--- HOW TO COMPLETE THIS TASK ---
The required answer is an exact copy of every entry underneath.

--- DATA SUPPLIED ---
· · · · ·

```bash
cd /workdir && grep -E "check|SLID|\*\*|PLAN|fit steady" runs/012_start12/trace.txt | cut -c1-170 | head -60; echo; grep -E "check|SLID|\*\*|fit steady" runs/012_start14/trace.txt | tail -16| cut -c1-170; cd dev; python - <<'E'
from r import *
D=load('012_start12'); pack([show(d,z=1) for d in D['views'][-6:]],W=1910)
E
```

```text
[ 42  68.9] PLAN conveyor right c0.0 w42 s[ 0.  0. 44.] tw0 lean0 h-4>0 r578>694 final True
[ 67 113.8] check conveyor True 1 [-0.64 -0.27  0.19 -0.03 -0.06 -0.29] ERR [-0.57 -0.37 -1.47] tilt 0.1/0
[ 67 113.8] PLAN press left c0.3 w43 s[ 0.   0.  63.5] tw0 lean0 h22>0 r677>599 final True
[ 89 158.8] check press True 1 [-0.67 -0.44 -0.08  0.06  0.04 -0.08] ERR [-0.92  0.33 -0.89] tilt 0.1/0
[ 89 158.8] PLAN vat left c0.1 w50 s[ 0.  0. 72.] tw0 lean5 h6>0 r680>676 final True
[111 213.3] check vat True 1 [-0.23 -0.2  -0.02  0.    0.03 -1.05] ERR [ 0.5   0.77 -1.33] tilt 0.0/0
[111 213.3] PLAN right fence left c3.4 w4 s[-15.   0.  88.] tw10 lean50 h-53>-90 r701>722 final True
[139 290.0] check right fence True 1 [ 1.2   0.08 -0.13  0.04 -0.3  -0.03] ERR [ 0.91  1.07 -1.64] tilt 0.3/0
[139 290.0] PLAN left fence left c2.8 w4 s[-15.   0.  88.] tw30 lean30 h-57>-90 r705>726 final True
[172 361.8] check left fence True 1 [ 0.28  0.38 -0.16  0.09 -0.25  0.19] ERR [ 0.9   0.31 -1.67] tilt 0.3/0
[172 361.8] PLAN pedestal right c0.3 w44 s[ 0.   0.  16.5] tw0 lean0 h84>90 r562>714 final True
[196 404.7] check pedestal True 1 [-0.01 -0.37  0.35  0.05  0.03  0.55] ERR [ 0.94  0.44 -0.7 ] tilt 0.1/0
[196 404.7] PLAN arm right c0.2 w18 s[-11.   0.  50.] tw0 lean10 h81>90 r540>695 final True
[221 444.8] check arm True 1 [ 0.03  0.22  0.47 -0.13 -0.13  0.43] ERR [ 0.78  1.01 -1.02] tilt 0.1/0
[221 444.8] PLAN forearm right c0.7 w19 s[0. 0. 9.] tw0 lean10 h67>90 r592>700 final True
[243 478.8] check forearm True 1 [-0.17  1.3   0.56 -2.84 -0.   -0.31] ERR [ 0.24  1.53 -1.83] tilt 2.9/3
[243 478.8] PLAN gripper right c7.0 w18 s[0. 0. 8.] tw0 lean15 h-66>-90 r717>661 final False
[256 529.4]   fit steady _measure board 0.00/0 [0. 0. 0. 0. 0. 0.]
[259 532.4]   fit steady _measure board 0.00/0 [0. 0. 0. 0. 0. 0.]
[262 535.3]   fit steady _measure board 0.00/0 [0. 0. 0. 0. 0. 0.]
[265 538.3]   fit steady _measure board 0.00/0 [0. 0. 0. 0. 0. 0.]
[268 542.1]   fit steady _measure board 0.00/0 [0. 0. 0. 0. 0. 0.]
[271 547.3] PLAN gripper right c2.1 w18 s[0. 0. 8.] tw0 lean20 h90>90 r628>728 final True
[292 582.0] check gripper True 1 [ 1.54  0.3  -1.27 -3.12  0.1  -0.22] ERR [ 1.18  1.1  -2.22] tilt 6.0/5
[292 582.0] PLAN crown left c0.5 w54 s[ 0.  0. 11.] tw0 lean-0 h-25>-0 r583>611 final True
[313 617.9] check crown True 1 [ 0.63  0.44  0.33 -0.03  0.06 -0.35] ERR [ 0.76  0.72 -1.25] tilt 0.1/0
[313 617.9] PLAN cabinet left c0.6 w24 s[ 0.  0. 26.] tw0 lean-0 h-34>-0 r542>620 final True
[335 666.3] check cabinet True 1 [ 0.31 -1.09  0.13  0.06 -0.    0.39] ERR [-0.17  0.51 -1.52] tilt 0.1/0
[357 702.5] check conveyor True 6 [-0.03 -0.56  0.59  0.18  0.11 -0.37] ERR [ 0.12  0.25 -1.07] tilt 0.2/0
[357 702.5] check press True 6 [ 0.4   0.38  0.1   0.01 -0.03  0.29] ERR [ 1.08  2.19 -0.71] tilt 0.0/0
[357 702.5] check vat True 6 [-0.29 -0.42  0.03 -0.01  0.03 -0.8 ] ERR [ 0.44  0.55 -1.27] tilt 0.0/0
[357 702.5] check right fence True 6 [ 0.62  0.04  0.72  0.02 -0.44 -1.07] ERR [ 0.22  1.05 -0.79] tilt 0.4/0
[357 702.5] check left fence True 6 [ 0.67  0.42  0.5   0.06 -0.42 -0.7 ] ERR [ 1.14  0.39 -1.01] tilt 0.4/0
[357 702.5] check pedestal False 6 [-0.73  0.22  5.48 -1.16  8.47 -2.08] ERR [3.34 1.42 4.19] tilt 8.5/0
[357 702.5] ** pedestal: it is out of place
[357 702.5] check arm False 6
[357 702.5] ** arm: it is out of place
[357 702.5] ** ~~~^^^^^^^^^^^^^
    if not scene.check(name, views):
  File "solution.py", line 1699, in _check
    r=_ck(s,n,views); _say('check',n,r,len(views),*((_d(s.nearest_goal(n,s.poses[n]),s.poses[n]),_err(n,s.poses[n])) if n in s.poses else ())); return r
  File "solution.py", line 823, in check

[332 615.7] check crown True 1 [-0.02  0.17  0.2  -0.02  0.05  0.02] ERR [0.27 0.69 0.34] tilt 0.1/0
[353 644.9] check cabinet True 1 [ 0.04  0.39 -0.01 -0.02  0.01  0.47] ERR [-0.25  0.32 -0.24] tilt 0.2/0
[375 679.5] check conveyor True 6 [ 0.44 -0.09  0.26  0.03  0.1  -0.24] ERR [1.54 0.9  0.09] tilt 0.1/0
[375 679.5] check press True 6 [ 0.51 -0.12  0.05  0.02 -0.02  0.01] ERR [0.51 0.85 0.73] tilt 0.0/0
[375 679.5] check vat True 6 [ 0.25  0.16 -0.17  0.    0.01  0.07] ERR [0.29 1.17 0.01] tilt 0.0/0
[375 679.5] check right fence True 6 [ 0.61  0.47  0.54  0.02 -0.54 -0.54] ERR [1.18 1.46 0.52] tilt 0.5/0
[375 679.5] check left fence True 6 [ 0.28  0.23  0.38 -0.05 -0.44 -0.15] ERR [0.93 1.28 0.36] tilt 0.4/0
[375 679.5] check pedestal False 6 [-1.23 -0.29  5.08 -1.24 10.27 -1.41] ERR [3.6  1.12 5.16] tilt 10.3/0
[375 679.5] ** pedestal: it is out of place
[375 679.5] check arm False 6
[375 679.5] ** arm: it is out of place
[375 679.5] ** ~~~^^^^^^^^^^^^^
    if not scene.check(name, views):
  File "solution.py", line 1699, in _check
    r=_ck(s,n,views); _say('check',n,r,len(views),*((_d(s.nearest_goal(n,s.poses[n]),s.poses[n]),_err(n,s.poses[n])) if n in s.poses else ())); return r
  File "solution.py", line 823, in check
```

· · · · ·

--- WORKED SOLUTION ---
```bash
cd /workdir && grep -E "check|SLID|\*\*|PLAN|fit steady" runs/012_start12/trace.txt | cut -c1-170 | head -60; echo; grep -E "check|SLID|\*\*|fit steady" runs/012_start14/trace.txt | tail -16| cut -c1-170; cd dev; python - <<'E'
from r import *
D=load('012_start12'); pack([show(d,z=1) for d in D['views'][-6:]],W=1910)
E
```

```text
[ 42  68.9] PLAN conveyor right c0.0 w42 s[ 0.  0. 44.] tw0 lean0 h-4>0 r578>694 final True
[ 67 113.8] check conveyor True 1 [-0.64 -0.27  0.19 -0.03 -0.06 -0.29] ERR [-0.57 -0.37 -1.47] tilt 0.1/0
[ 67 113.8] PLAN press left c0.3 w43 s[ 0.   0.  63.5] tw0 lean0 h22>0 r677>599 final True
[ 89 158.8] check press True 1 [-0.67 -0.44 -0.08  0.06  0.04 -0.08] ERR [-0.92  0.33 -0.89] tilt 0.1/0
[ 89 158.8] PLAN vat left c0.1 w50 s[ 0.  0. 72.] tw0 lean5 h6>0 r680>676 final True
[111 213.3] check vat True 1 [-0.23 -0.2  -0.02  0.    0.03 -1.05] ERR [ 0.5   0.77 -1.33] tilt 0.0/0
[111 213.3] PLAN right fence left c3.4 w4 s[-15.   0.  88.] tw10 lean50 h-53>-90 r701>722 final True
[139 290.0] check right fence True 1 [ 1.2   0.08 -0.13  0.04 -0.3  -0.03] ERR [ 0.91  1.07 -1.64] tilt 0.3/0
[139 290.0] PLAN left fence left c2.8 w4 s[-15.   0.  88.] tw30 lean30 h-57>-90 r705>726 final True
[172 361.8] check left fence True 1 [ 0.28  0.38 -0.16  0.09 -0.25  0.19] ERR [ 0.9   0.31 -1.67] tilt 0.3/0
[172 361.8] PLAN pedestal right c0.3 w44 s[ 0.   0.  16.5] tw0 lean0 h84>90 r562>714 final True
[196 404.7] check pedestal True 1 [-0.01 -0.37  0.35  0.05  0.03  0.55] ERR [ 0.94  0.44 -0.7 ] tilt 0.1/0
[196 404.7] PLAN arm right c0.2 w18 s[-11.   0.  50.] tw0 lean10 h81>90 r540>695 final True
[221 444.8] check arm True 1 [ 0.03  0.22  0.47 -0.13 -0.13  0.43] ERR [ 0.78  1.01 -1.02] tilt 0.1/0
[221 444.8] PLAN forearm right c0.7 w19 s[0. 0. 9.] tw0 lean10 h67>90 r592>700 final True
[243 478.8] check forearm True 1 [-0.17  1.3   0.56 -2.84 -0.   -0.31] ERR [ 0.24  1.53 -1.83] tilt 2.9/3
[243 478.8] PLAN gripper right c7.0 w18 s[0. 0. 8.] tw0 lean15 h-66>-90 r717>661 final False
[256 529.4]   fit steady _measure board 0.00/0 [0. 0. 0. 0. 0. 0.]
[259 532.4]   fit steady _measure board 0.00/0 [0. 0. 0. 0. 0. 0.]
[262 535.3]   fit steady _measure board 0.00/0 [0. 0. 0. 0. 0. 0.]
[265 538.3]   fit steady _measure board 0.00/0 [0. 0. 0. 0. 0. 0.]
[268 542.1]   fit steady _measure board 0.00/0 [0. 0. 0. 0. 0. 0.]
[271 547.3] PLAN gripper right c2.1 w18 s[0. 0. 8.] tw0 lean20 h90>90 r628>728 final True
[292 582.0] check gripper True 1 [ 1.54  0.3  -1.27 -3.12  0.1  -0.22] ERR [ 1.18  1.1  -2.22] tilt 6.0/5
[292 582.0] PLAN crown left c0.5 w54 s[ 0.  0. 11.] tw0 lean-0 h-25>-0 r583>611 final True
[313 617.9] check crown True 1 [ 0.63  0.44  0.33 -0.03  0.06 -0.35] ERR [ 0.76  0.72 -1.25] tilt 0.1/0
[313 617.9] PLAN cabinet left c0.6 w24 s[ 0.  0. 26.] tw0 lean-0 h-34>-0 r542>620 final True
[335 666.3] check cabinet True 1 [ 0.31 -1.09  0.13  0.06 -0.    0.39] ERR [-0.17  0.51 -1.52] tilt 0.1/0
[357 702.5] check conveyor True 6 [-0.03 -0.56  0.59  0.18  0.11 -0.37] ERR [ 0.12  0.25 -1.07] tilt 0.2/0
[357 702.5] check press True 6 [ 0.4   0.38  0.1   0.01 -0.03  0.29] ERR [ 1.08  2.19 -0.71] tilt 0.0/0
[357 702.5] check vat True 6 [-0.29 -0.42  0.03 -0.01  0.03 -0.8 ] ERR [ 0.44  0.55 -1.27] tilt 0.0/0
[357 702.5] check right fence True 6 [ 0.62  0.04  0.72  0.02 -0.44 -1.07] ERR [ 0.22  1.05 -0.79] tilt 0.4/0
[357 702.5] check left fence True 6 [ 0.67  0.42  0.5   0.06 -0.42 -0.7 ] ERR [ 1.14  0.39 -1.01] tilt 0.4/0
[357 702.5] check pedestal False 6 [-0.73  0.22  5.48 -1.16  8.47 -2.08] ERR [3.34 1.42 4.19] tilt 8.5/0
[357 702.5] ** pedestal: it is out of place
[357 702.5] check arm False 6
[357 702.5] ** arm: it is out of place
[357 702.5] ** ~~~^^^^^^^^^^^^^
    if not scene.check(name, views):
  File "solution.py", line 1699, in _check
    r=_ck(s,n,views); _say('check',n,r,len(views),*((_d(s.nearest_goal(n,s.poses[n]),s.poses[n]),_err(n,s.poses[n])) if n in s.poses else ())); return r
  File "solution.py", line 823, in check

[332 615.7] check crown True 1 [-0.02  0.17  0.2  -0.02  0.05  0.02] ERR [0.27 0.69 0.34] tilt 0.1/0
[353 644.9] check cabinet True 1 [ 0.04  0.39 -0.01 -0.02  0.01  0.47] ERR [-0.25  0.32 -0.24] tilt 0.2/0
[375 679.5] check conveyor True 6 [ 0.44 -0.09  0.26  0.03  0.1  -0.24] ERR [1.54 0.9  0.09] tilt 0.1/0
[375 679.5] check press True 6 [ 0.51 -0.12  0.05  0.02 -0.02  0.01] ERR [0.51 0.85 0.73] tilt 0.0/0
[375 679.5] check vat True 6 [ 0.25  0.16 -0.17  0.    0.01  0.07] ERR [0.29 1.17 0.01] tilt 0.0/0
[375 679.5] check right fence True 6 [ 0.61  0.47  0.54  0.02 -0.54 -0.54] ERR [1.18 1.46 0.52] tilt 0.5/0
[375 679.5] check left fence True 6 [ 0.28  0.23  0.38 -0.05 -0.44 -0.15] ERR [0.93 1.28 0.36] tilt 0.4/0
[375 679.5] check pedestal False 6 [-1.23 -0.29  5.08 -1.24 10.27 -1.41] ERR [3.6  1.12 5.16] tilt 10.3/0
[375 679.5] ** pedestal: it is out of place
[375 679.5] check arm False 6
[375 679.5] ** arm: it is out of place
[375 679.5] ** ~~~^^^^^^^^^^^^^
    if not scene.check(name, views):
  File "solution.py", line 1699, in _check
    r=_ck(s,n,views); _say('check',n,r,len(views),*((_d(s.nearest_goal(n,s.poses[n]),s.poses[n]),_err(n,s.poses[n])) if n in s.poses else ())); return r
  File "solution.py", line 823, in check
```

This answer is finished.